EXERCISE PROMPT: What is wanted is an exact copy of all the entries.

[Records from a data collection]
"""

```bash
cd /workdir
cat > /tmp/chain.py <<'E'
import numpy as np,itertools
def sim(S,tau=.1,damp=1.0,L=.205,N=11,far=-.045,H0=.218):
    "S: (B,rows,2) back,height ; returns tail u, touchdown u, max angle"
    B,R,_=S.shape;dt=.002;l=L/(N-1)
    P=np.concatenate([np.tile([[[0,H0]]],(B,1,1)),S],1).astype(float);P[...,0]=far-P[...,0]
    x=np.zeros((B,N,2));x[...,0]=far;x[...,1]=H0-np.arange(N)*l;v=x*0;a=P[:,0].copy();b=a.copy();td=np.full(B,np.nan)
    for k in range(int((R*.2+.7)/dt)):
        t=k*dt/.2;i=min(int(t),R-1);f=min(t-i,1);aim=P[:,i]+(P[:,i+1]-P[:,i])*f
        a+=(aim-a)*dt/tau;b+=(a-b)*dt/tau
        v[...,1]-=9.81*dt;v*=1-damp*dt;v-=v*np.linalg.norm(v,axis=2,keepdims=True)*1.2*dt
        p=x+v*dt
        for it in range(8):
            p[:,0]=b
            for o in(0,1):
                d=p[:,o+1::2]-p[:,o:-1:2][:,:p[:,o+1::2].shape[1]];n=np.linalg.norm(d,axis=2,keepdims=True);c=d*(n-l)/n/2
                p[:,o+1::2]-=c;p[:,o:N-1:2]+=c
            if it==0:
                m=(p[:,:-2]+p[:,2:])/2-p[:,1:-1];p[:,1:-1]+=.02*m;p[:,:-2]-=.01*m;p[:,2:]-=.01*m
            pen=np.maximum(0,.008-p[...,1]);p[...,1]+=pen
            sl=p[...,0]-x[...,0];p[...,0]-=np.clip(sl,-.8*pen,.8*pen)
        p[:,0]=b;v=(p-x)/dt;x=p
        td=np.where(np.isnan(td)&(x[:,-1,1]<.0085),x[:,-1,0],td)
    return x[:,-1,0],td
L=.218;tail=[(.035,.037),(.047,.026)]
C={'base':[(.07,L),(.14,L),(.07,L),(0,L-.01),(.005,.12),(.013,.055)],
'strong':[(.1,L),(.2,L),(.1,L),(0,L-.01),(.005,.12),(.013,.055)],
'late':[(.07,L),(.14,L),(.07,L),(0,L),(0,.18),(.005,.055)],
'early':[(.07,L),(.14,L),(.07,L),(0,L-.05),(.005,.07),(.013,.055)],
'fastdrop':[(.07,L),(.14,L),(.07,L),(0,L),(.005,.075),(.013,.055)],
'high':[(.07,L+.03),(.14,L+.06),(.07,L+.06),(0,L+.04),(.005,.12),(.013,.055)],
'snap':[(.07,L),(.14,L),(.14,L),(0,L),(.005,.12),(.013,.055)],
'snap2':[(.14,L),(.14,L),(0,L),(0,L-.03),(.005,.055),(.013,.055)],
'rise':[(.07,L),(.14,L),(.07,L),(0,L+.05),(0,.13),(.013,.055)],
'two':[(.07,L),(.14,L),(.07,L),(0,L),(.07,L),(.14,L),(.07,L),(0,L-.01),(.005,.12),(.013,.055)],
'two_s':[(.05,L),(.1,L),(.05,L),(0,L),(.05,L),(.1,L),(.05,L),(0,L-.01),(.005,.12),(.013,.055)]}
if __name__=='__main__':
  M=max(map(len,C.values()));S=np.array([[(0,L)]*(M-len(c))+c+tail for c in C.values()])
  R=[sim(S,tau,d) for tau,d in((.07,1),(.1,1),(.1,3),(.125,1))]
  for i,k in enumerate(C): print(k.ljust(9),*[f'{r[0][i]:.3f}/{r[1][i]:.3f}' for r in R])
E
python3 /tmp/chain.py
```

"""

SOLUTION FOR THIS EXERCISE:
```bash
cd /workdir
cat > /tmp/chain.py <<'E'
import numpy as np,itertools
def sim(S,tau=.1,damp=1.0,L=.205,N=11,far=-.045,H0=.218):
    "S: (B,rows,2) back,height ; returns tail u, touchdown u, max angle"
    B,R,_=S.shape;dt=.002;l=L/(N-1)
    P=np.concatenate([np.tile([[[0,H0]]],(B,1,1)),S],1).astype(float);P[...,0]=far-P[...,0]
    x=np.zeros((B,N,2));x[...,0]=far;x[...,1]=H0-np.arange(N)*l;v=x*0;a=P[:,0].copy();b=a.copy();td=np.full(B,np.nan)
    for k in range(int((R*.2+.7)/dt)):
        t=k*dt/.2;i=min(int(t),R-1);f=min(t-i,1);aim=P[:,i]+(P[:,i+1]-P[:,i])*f
        a+=(aim-a)*dt/tau;b+=(a-b)*dt/tau
        v[...,1]-=9.81*dt;v*=1-damp*dt;v-=v*np.linalg.norm(v,axis=2,keepdims=True)*1.2*dt
        p=x+v*dt
        for it in range(8):
            p[:,0]=b
            for o in(0,1):
                d=p[:,o+1::2]-p[:,o:-1:2][:,:p[:,o+1::2].shape[1]];n=np.linalg.norm(d,axis=2,keepdims=True);c=d*(n-l)/n/2
                p[:,o+1::2]-=c;p[:,o:N-1:2]+=c
            if it==0:
                m=(p[:,:-2]+p[:,2:])/2-p[:,1:-1];p[:,1:-1]+=.02*m;p[:,:-2]-=.01*m;p[:,2:]-=.01*m
            pen=np.maximum(0,.008-p[...,1]);p[...,1]+=pen
            sl=p[...,0]-x[...,0];p[...,0]-=np.clip(sl,-.8*pen,.8*pen)
        p[:,0]=b;v=(p-x)/dt;x=p
        td=np.where(np.isnan(td)&(x[:,-1,1]<.0085),x[:,-1,0],td)
    return x[:,-1,0],td
L=.218;tail=[(.035,.037),(.047,.026)]
C={'base':[(.07,L),(.14,L),(.07,L),(0,L-.01),(.005,.12),(.013,.055)],
'strong':[(.1,L),(.2,L),(.1,L),(0,L-.01),(.005,.12),(.013,.055)],
'late':[(.07,L),(.14,L),(.07,L),(0,L),(0,.18),(.005,.055)],
'early':[(.07,L),(.14,L),(.07,L),(0,L-.05),(.005,.07),(.013,.055)],
'fastdrop':[(.07,L),(.14,L),(.07,L),(0,L),(.005,.075),(.013,.055)],
'high':[(.07,L+.03),(.14,L+.06),(.07,L+.06),(0,L+.04),(.005,.12),(.013,.055)],
'snap':[(.07,L),(.14,L),(.14,L),(0,L),(.005,.12),(.013,.055)],
'snap2':[(.14,L),(.14,L),(0,L),(0,L-.03),(.005,.055),(.013,.055)],
'rise':[(.07,L),(.14,L),(.07,L),(0,L+.05),(0,.13),(.013,.055)],
'two':[(.07,L),(.14,L),(.07,L),(0,L),(.07,L),(.14,L),(.07,L),(0,L-.01),(.005,.12),(.013,.055)],
'two_s':[(.05,L),(.1,L),(.05,L),(0,L),(.05,L),(.1,L),(.05,L),(0,L-.01),(.005,.12),(.013,.055)]}
if __name__=='__main__':
  M=max(map(len,C.values()));S=np.array([[(0,L)]*(M-len(c))+c+tail for c in C.values()])
  R=[sim(S,tau,d) for tau,d in((.07,1),(.1,1),(.1,3),(.125,1))]
  for i,k in enumerate(C): print(k.ljust(9),*[f'{r[0][i]:.3f}/{r[1][i]:.3f}' for r in R])
E
python3 /tmp/chain.py
```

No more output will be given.